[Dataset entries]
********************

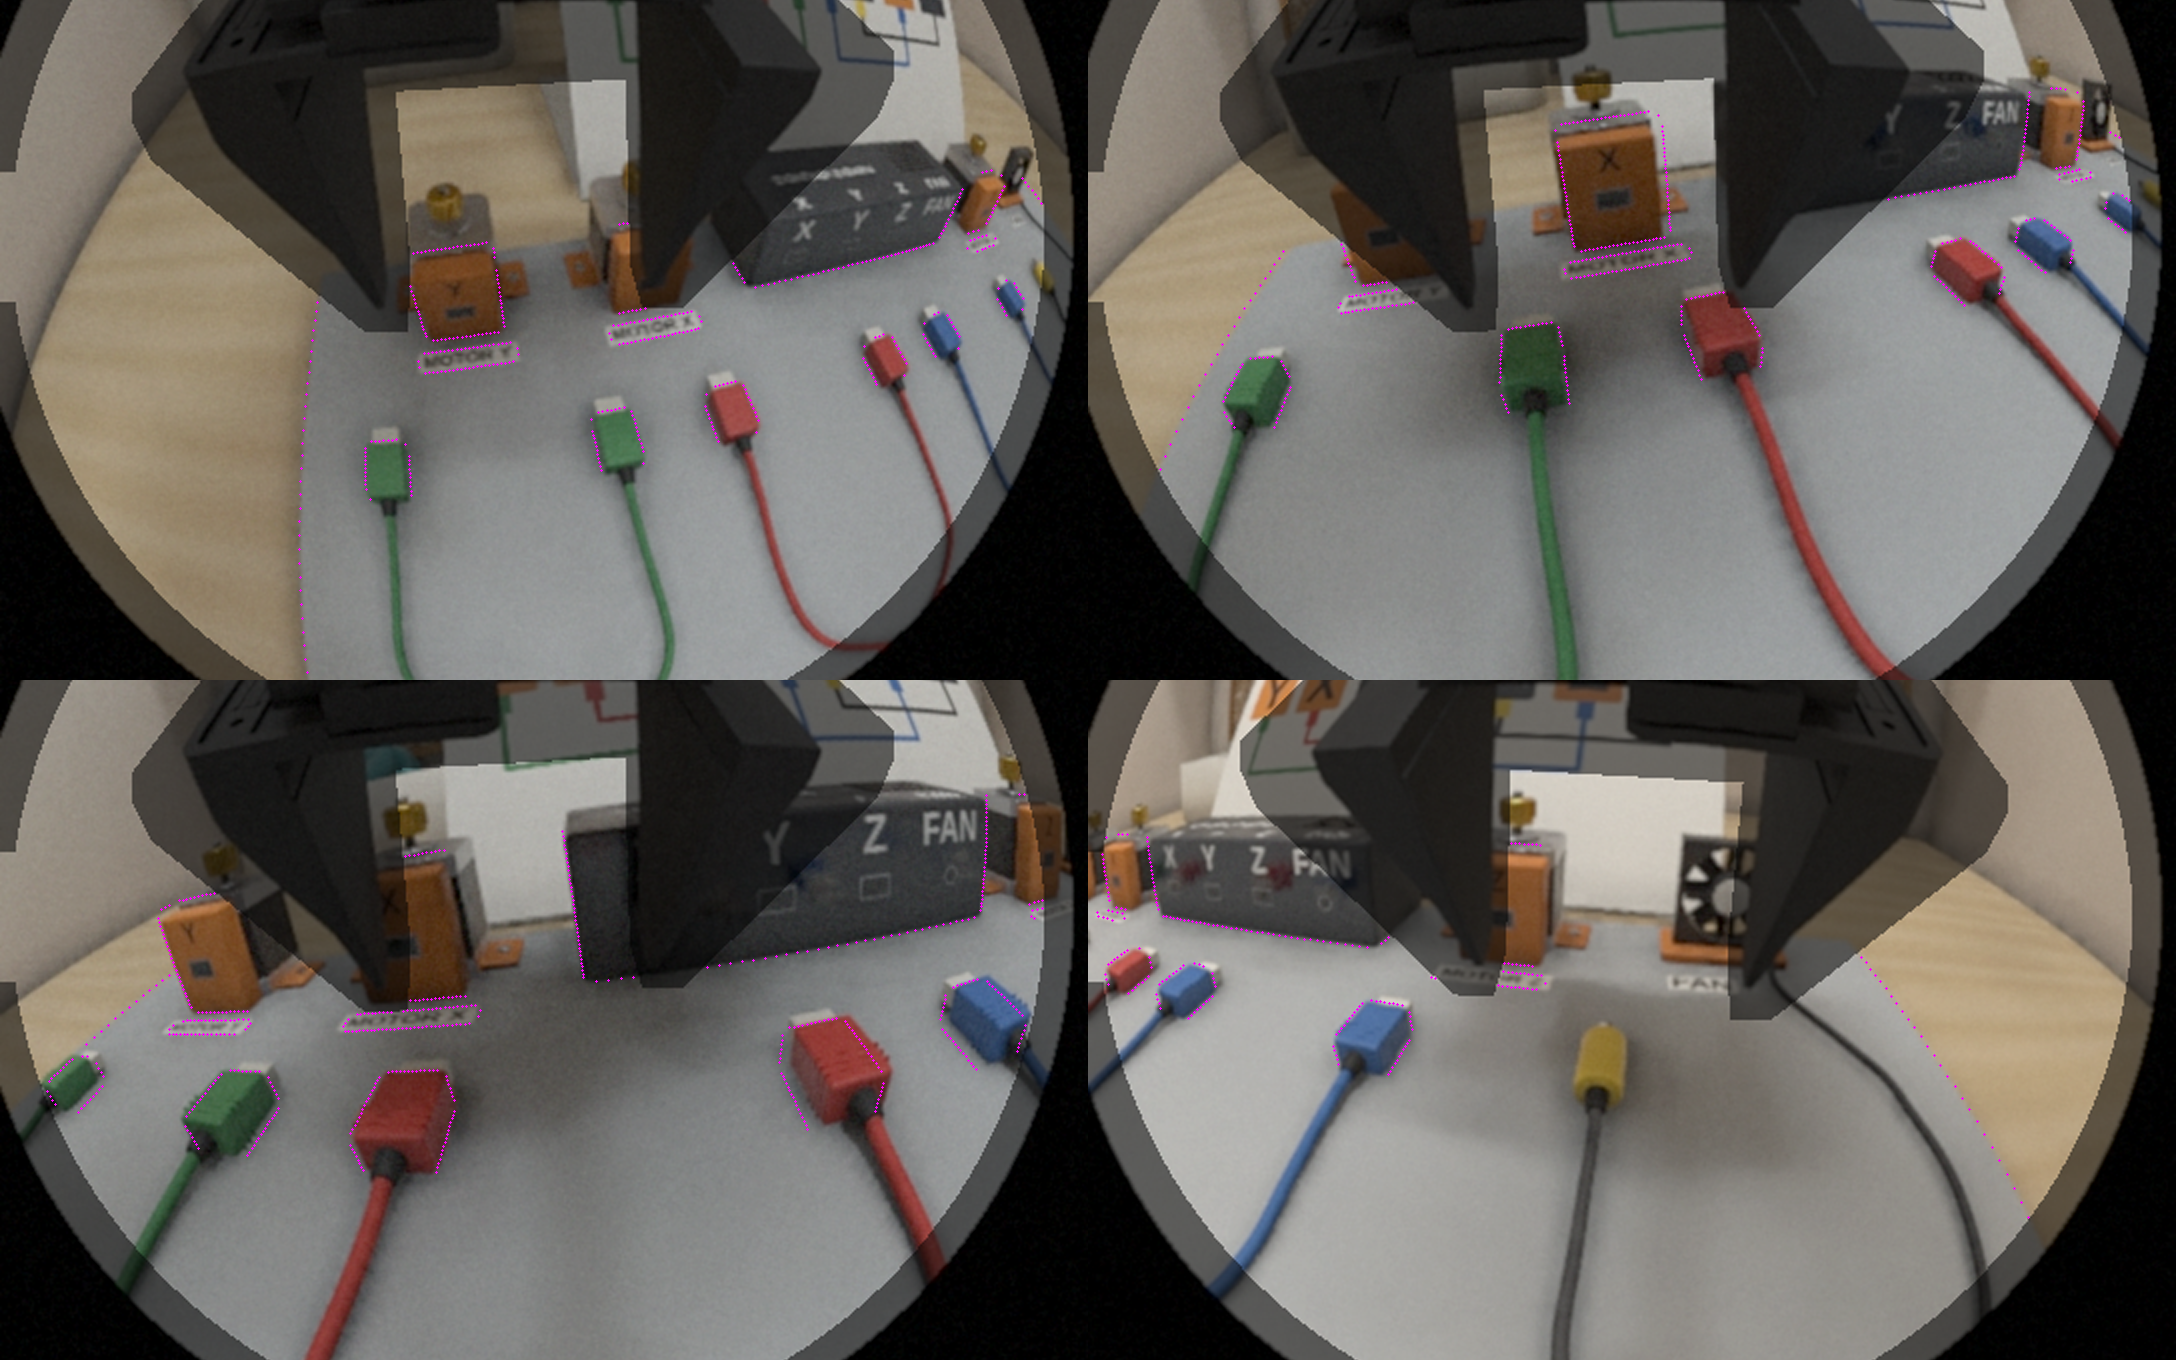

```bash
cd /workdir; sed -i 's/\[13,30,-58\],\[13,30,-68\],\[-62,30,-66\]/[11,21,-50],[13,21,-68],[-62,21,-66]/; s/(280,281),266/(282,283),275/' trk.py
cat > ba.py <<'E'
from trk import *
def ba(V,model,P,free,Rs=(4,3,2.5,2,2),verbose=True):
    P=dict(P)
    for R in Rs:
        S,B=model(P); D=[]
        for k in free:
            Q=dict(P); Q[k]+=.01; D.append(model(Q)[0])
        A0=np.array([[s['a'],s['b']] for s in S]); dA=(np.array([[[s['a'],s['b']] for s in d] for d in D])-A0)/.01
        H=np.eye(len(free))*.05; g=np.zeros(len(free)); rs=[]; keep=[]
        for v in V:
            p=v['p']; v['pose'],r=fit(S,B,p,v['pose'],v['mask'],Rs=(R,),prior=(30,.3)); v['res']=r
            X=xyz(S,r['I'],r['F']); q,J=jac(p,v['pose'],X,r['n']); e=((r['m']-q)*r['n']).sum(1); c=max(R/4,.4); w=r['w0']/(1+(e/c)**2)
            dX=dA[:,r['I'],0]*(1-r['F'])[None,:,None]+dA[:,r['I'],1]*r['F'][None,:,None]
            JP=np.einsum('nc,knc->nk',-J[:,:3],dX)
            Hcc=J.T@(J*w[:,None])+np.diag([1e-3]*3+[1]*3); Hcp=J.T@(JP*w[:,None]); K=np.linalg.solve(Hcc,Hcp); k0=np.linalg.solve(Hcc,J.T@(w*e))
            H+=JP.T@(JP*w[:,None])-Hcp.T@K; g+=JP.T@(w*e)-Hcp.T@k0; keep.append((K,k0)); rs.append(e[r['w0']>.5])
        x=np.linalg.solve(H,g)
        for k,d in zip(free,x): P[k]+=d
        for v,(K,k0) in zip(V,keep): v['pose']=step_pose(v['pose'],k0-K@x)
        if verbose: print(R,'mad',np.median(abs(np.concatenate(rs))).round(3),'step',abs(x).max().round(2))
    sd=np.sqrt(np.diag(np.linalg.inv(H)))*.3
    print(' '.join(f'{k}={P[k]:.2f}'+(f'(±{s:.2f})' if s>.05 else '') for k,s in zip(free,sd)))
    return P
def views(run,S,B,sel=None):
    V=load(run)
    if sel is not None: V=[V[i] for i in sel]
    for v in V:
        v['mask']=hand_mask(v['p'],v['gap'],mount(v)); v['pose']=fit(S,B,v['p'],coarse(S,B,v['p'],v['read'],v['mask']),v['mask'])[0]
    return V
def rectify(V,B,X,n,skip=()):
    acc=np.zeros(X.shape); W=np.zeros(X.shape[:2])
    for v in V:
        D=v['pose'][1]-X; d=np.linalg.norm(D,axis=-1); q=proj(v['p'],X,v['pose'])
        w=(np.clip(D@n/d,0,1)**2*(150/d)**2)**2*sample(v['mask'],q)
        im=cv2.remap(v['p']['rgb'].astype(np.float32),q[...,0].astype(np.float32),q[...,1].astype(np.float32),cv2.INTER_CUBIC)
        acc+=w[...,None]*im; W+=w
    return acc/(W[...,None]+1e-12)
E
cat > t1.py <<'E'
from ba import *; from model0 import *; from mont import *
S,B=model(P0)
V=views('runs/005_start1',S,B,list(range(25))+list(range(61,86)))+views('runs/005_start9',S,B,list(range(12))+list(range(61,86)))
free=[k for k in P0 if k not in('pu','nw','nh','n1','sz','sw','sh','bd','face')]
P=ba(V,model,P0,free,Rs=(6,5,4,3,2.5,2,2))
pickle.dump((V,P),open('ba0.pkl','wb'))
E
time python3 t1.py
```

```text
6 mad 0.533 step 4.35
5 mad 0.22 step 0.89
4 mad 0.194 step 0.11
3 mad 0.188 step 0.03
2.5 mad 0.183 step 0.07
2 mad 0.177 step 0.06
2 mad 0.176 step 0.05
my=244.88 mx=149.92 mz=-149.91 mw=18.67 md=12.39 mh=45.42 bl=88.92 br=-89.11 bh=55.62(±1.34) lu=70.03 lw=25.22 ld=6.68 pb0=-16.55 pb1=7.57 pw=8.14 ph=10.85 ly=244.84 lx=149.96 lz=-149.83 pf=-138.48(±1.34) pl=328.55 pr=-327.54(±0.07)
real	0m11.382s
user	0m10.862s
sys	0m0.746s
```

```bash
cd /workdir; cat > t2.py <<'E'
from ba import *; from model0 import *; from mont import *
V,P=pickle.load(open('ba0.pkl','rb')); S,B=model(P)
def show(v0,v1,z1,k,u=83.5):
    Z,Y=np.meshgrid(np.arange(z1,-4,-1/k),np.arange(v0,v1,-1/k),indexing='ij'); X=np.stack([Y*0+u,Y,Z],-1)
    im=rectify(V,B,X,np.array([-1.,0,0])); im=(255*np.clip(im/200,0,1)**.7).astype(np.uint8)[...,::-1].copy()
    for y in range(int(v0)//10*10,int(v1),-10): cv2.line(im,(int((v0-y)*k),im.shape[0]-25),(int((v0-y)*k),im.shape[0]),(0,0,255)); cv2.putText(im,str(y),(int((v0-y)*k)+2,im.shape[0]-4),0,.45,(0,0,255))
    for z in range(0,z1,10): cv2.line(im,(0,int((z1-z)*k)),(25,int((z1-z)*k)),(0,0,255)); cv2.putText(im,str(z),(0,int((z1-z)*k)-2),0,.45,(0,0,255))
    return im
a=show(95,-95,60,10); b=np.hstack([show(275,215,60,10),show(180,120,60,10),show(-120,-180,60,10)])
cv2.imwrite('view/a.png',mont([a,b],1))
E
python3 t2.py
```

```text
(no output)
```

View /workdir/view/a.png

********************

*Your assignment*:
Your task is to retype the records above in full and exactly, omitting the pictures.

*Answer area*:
```bash
cd /workdir; sed -i 's/\[13,30,-58\],\[13,30,-68\],\[-62,30,-66\]/[11,21,-50],[13,21,-68],[-62,21,-66]/; s/(280,281),266/(282,283),275/' trk.py
cat > ba.py <<'E'
from trk import *
def ba(V,model,P,free,Rs=(4,3,2.5,2,2),verbose=True):
    P=dict(P)
    for R in Rs:
        S,B=model(P); D=[]
        for k in free:
            Q=dict(P); Q[k]+=.01; D.append(model(Q)[0])
        A0=np.array([[s['a'],s['b']] for s in S]); dA=(np.array([[[s['a'],s['b']] for s in d] for d in D])-A0)/.01
        H=np.eye(len(free))*.05; g=np.zeros(len(free)); rs=[]; keep=[]
        for v in V:
            p=v['p']; v['pose'],r=fit(S,B,p,v['pose'],v['mask'],Rs=(R,),prior=(30,.3)); v['res']=r
            X=xyz(S,r['I'],r['F']); q,J=jac(p,v['pose'],X,r['n']); e=((r['m']-q)*r['n']).sum(1); c=max(R/4,.4); w=r['w0']/(1+(e/c)**2)
            dX=dA[:,r['I'],0]*(1-r['F'])[None,:,None]+dA[:,r['I'],1]*r['F'][None,:,None]
            JP=np.einsum('nc,knc->nk',-J[:,:3],dX)
            Hcc=J.T@(J*w[:,None])+np.diag([1e-3]*3+[1]*3); Hcp=J.T@(JP*w[:,None]); K=np.linalg.solve(Hcc,Hcp); k0=np.linalg.solve(Hcc,J.T@(w*e))
            H+=JP.T@(JP*w[:,None])-Hcp.T@K; g+=JP.T@(w*e)-Hcp.T@k0; keep.append((K,k0)); rs.append(e[r['w0']>.5])
        x=np.linalg.solve(H,g)
        for k,d in zip(free,x): P[k]+=d
        for v,(K,k0) in zip(V,keep): v['pose']=step_pose(v['pose'],k0-K@x)
        if verbose: print(R,'mad',np.median(abs(np.concatenate(rs))).round(3),'step',abs(x).max().round(2))
    sd=np.sqrt(np.diag(np.linalg.inv(H)))*.3
    print(' '.join(f'{k}={P[k]:.2f}'+(f'(±{s:.2f})' if s>.05 else '') for k,s in zip(free,sd)))
    return P
def views(run,S,B,sel=None):
    V=load(run)
    if sel is not None: V=[V[i] for i in sel]
    for v in V:
        v['mask']=hand_mask(v['p'],v['gap'],mount(v)); v['pose']=fit(S,B,v['p'],coarse(S,B,v['p'],v['read'],v['mask']),v['mask'])[0]
    return V
def rectify(V,B,X,n,skip=()):
    acc=np.zeros(X.shape); W=np.zeros(X.shape[:2])
    for v in V:
        D=v['pose'][1]-X; d=np.linalg.norm(D,axis=-1); q=proj(v['p'],X,v['pose'])
        w=(np.clip(D@n/d,0,1)**2*(150/d)**2)**2*sample(v['mask'],q)
        im=cv2.remap(v['p']['rgb'].astype(np.float32),q[...,0].astype(np.float32),q[...,1].astype(np.float32),cv2.INTER_CUBIC)
        acc+=w[...,None]*im; W+=w
    return acc/(W[...,None]+1e-12)
E
cat > t1.py <<'E'
from ba import *; from model0 import *; from mont import *
S,B=model(P0)
V=views('runs/005_start1',S,B,list(range(25))+list(range(61,86)))+views('runs/005_start9',S,B,list(range(12))+list(range(61,86)))
free=[k for k in P0 if k not in('pu','nw','nh','n1','sz','sw','sh','bd','face')]
P=ba(V,model,P0,free,Rs=(6,5,4,3,2.5,2,2))
pickle.dump((V,P),open('ba0.pkl','wb'))
E
time python3 t1.py
```

```text
6 mad 0.533 step 4.35
5 mad 0.22 step 0.89
4 mad 0.194 step 0.11
3 mad 0.188 step 0.03
2.5 mad 0.183 step 0.07
2 mad 0.177 step 0.06
2 mad 0.176 step 0.05
my=244.88 mx=149.92 mz=-149.91 mw=18.67 md=12.39 mh=45.42 bl=88.92 br=-89.11 bh=55.62(±1.34) lu=70.03 lw=25.22 ld=6.68 pb0=-16.55 pb1=7.57 pw=8.14 ph=10.85 ly=244.84 lx=149.96 lz=-149.83 pf=-138.48(±1.34) pl=328.55 pr=-327.54(±0.07)
real	0m11.382s
user	0m10.862s
sys	0m0.746s
```

```bash
cd /workdir; cat > t2.py <<'E'
from ba import *; from model0 import *; from mont import *
V,P=pickle.load(open('ba0.pkl','rb')); S,B=model(P)
def show(v0,v1,z1,k,u=83.5):
    Z,Y=np.meshgrid(np.arange(z1,-4,-1/k),np.arange(v0,v1,-1/k),indexing='ij'); X=np.stack([Y*0+u,Y,Z],-1)
    im=rectify(V,B,X,np.array([-1.,0,0])); im=(255*np.clip(im/200,0,1)**.7).astype(np.uint8)[...,::-1].copy()
    for y in range(int(v0)//10*10,int(v1),-10): cv2.line(im,(int((v0-y)*k),im.shape[0]-25),(int((v0-y)*k),im.shape[0]),(0,0,255)); cv2.putText(im,str(y),(int((v0-y)*k)+2,im.shape[0]-4),0,.45,(0,0,255))
    for z in range(0,z1,10): cv2.line(im,(0,int((z1-z)*k)),(25,int((z1-z)*k)),(0,0,255)); cv2.putText(im,str(z),(0,int((z1-z)*k)-2),0,.45,(0,0,255))
    return im
a=show(95,-95,60,10); b=np.hstack([show(275,215,60,10),show(180,120,60,10),show(-120,-180,60,10)])
cv2.imwrite('view/a.png',mont([a,b],1))
E
python3 t2.py
```

```text
(no output)
```

View /workdir/view/a.png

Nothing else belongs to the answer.